Un, deux, beaucoup de Viêt-nam

Jusqu’en 1965, Guevara est resté révolutionnaire cubain à Cuba. À cette date, le Viêt-nam prend la priorité dans ses préoccupations : « Le Viêt-nam, qui incarne les aspirations, les espoirs du monde des peuples oubliés, est seul [...]. On doit l’accompagner jusqu’à la victoire ou la mort. »

Renonçant à ses fonctions cubaines, le « Che » prend congé de sa famille et de ses camarades, écrivant avec humour et ironie : « Je sens de nouveau les côtes de Rossinante sous mes talons, me voilà de nouveau sur la route, l’écu au poing [...] essentiellement rien n’a changé, sauf que je suis plus conscient, que mon marxisme est enraciné et nettoyé [...]. Laissez-moi dire, même si j’ai l’air ridicule, que le vrai révolutionnaire est guidé par un grand amour. »

Alors que les Américains parlent de sa mort, il part en secret pour le Congo et combat durant l’hiver 1965-66 avec les rebelles. Déçu, il rentre à Cuba. À la fin de l’année, il est en Bolivie pour y créer un autre Viêt-nam.

Après une préparation minutieuse et un démarrage hâté par la nécessité, le mouvement s’amorce en mars 1967, dans les forêts du Sud-Est. Malgré les embûches et l’isolement politique, les révolutionnaires mettent le gouvernement en difficulté et l’obligent à demander l’aide militaire américaine. Mais les guérilleros doivent ensuite se replier sur la défensive. En octobre, le « Che » est pris dans une embuscade et exécuté.

J. M.

➙ Amérique latine / Bolivie / Castro / Cuba.

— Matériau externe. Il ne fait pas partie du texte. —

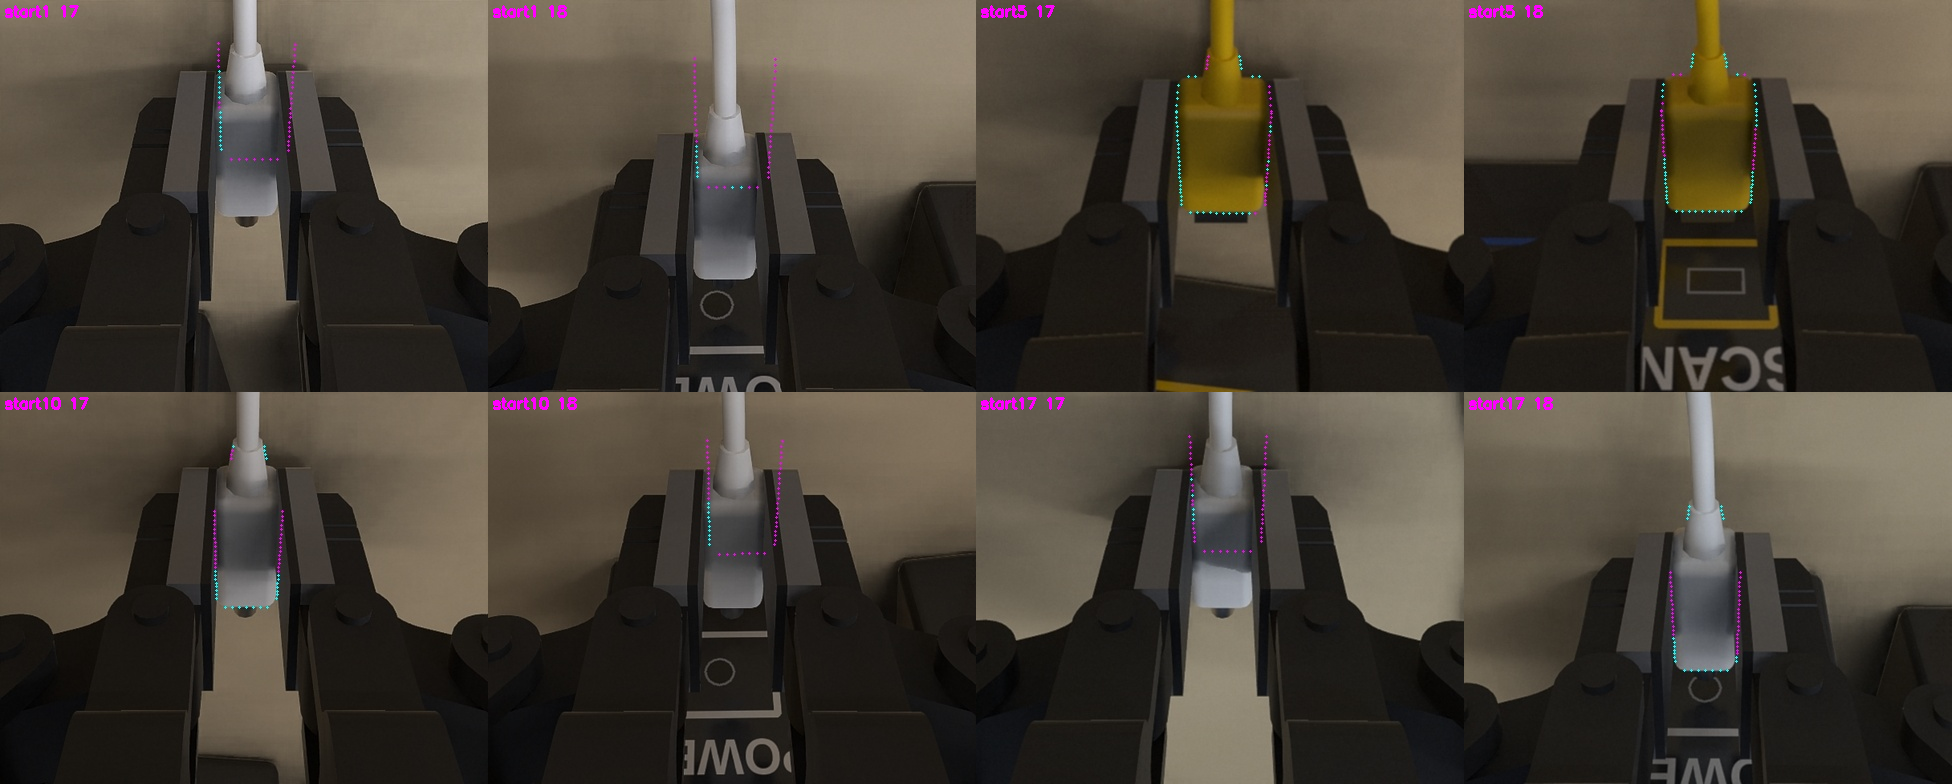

 Che Guevara, Obra revolucionaria (Mexico, 1967 ; trad. fr. Œuvres, Maspéro, 1968 ; 4 vol.) ; Obras, 1957-1967 (Maspéro, 1970 ; 2 vol.) ; Scritti, discorsi e diari di guerriglia, 1959-1967 (Turin, (1969). / R. Vasquez Diaz, la Bolivie à l’heure du « Che » (trad. de l’espagnol, Maspéro, 1968). / P. Gavi, Che Guevara (Éd. universitaires, 1970). / M. Lowy, la Pensée de « Che » Guevara (Maspéro, 1970). / J.-J. Nattiez, Che Guevara (Seghers, 1970). / A. Sinclair, Guevara (Londres, 1970 ; trad. fr., Seghers, 1970).